現在位置:
  1. asahi.com
  2. 天声人語

天声人語

アサヒ・コム プレミアムなら過去の朝日新聞天声人語が最大3か月分ご覧になれます。(詳しくはこちら)

2009年12月2日(水)付

印刷

 「癇癪(かんしゃく)を起こす」とか「癇癪玉を破裂させる」とか、以前は言ったものだ。いつしか「キレる」という、寒々とした言葉がとって代わり、世の中も殺伐となってきた。大きい癇癪玉の破裂は「ブチキレる」などと言う。荒い言葉である▼殺伐感は学びの場にも募っているようだ。
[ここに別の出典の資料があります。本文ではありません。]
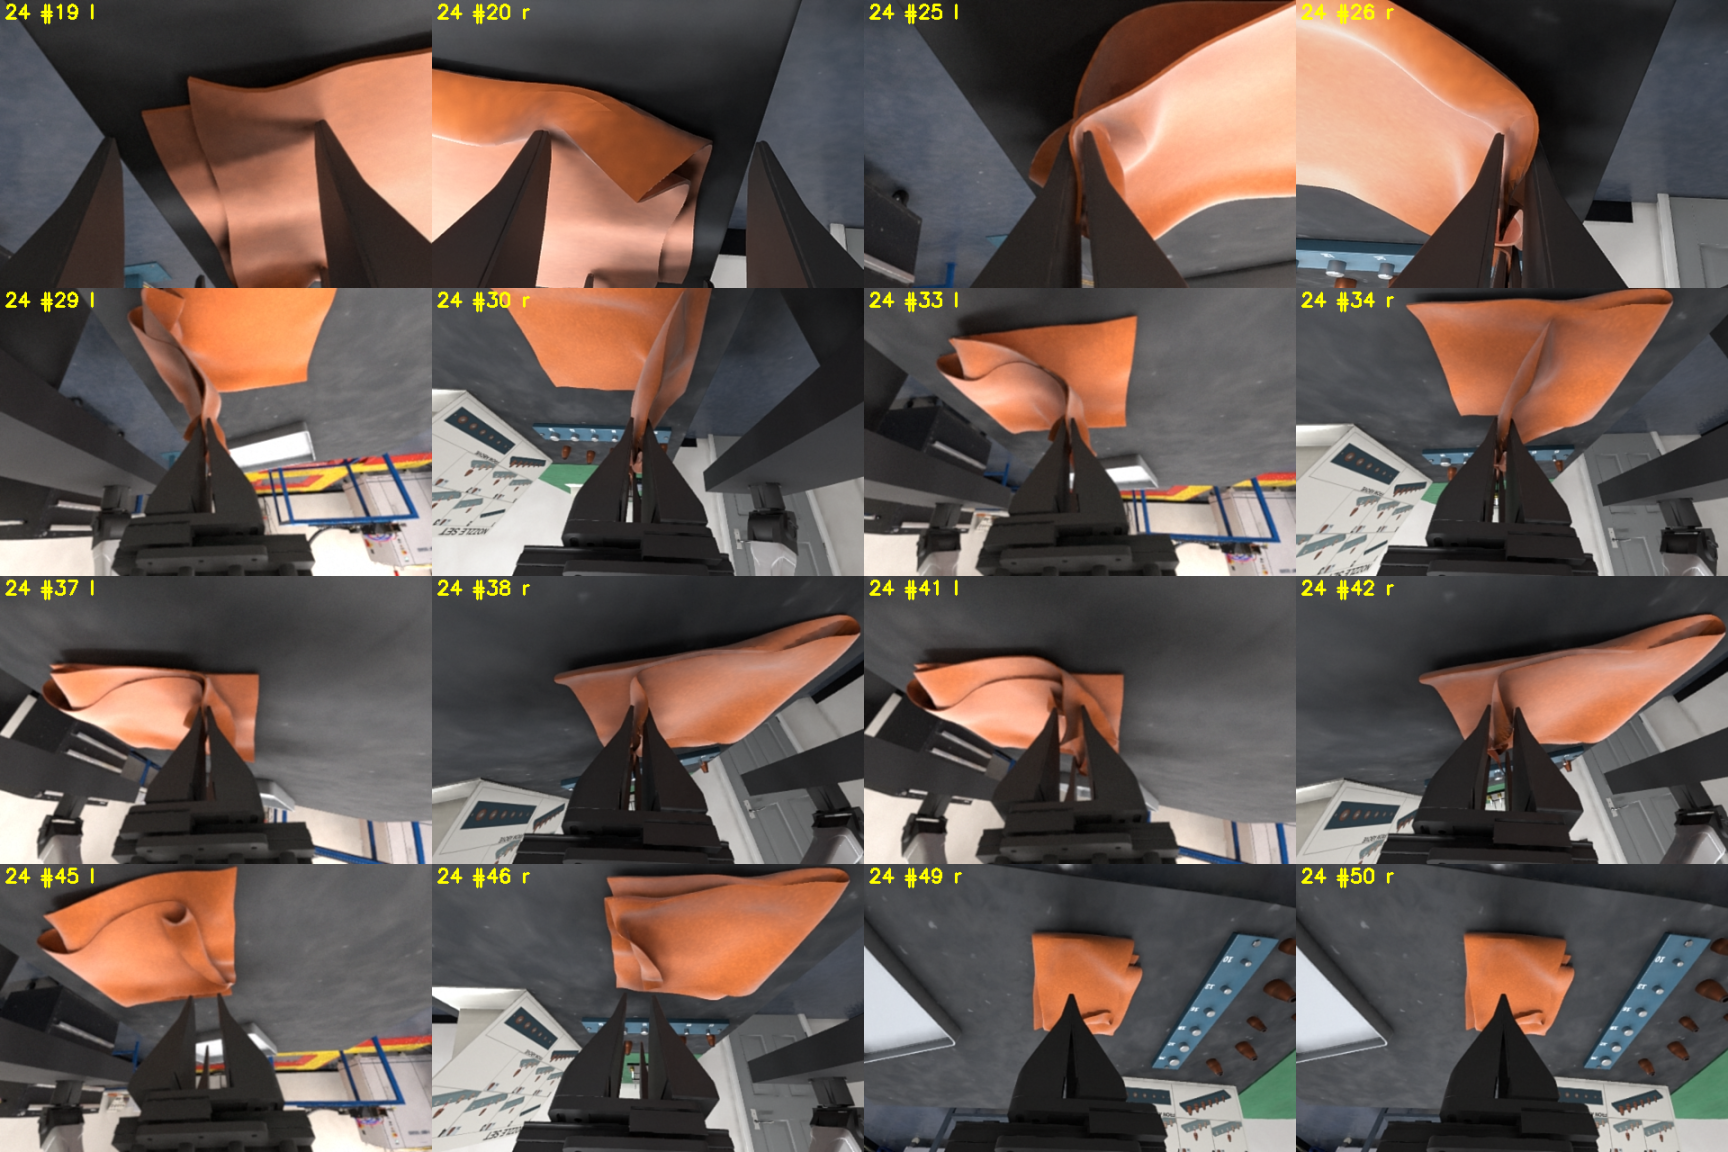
文科省の調査によれば、昨年度に確認された児童生徒の暴力行為は約6万件にのぼった。この3年で7割増え、過去最多だという。数字がすべてではないだろうが、ゆゆしき事態には違いない▼彫刻刀を振り回す。床に倒した友だちの顔を踏む。そんな行為も起きている。給食のときに「自分だけ少ない」と文句を言われた配膳(はいぜん)係は、怒って容器をまるごとひっくり返した。この程度のことは珍しくないという▼「怒りをうまく言葉にできないようだ」と、あるベテラン教諭は印象を語る。人材育成コンサルタントの辛淑玉(シン・スゴ)さんも同じ指摘をしていた。「怒る」とは言葉で感情を表すことをいう。しかし表現する言葉を失ったときに、人はキレる(『怒りの方法』岩波新書)▼キレやすい人は往々にして表現の力が乏しいそうだ。自らの感情を受け止めて、相手に伝える。そうした言語力の「堤防」が低いと、感情はたちまちあふれて洪水を起こしてしまう▼携帯やゲーム、会話の減少など、他にも様々な要因が背景にあるようだ。「良い怒り」は人間関係をつなぐ。だが「キレる」とそれを絶ってしまう、と辛さんは言う。大人も含めて、「怒り方」のゆがんだ社会は笑い方を忘れた世界のように虚(むな)しい。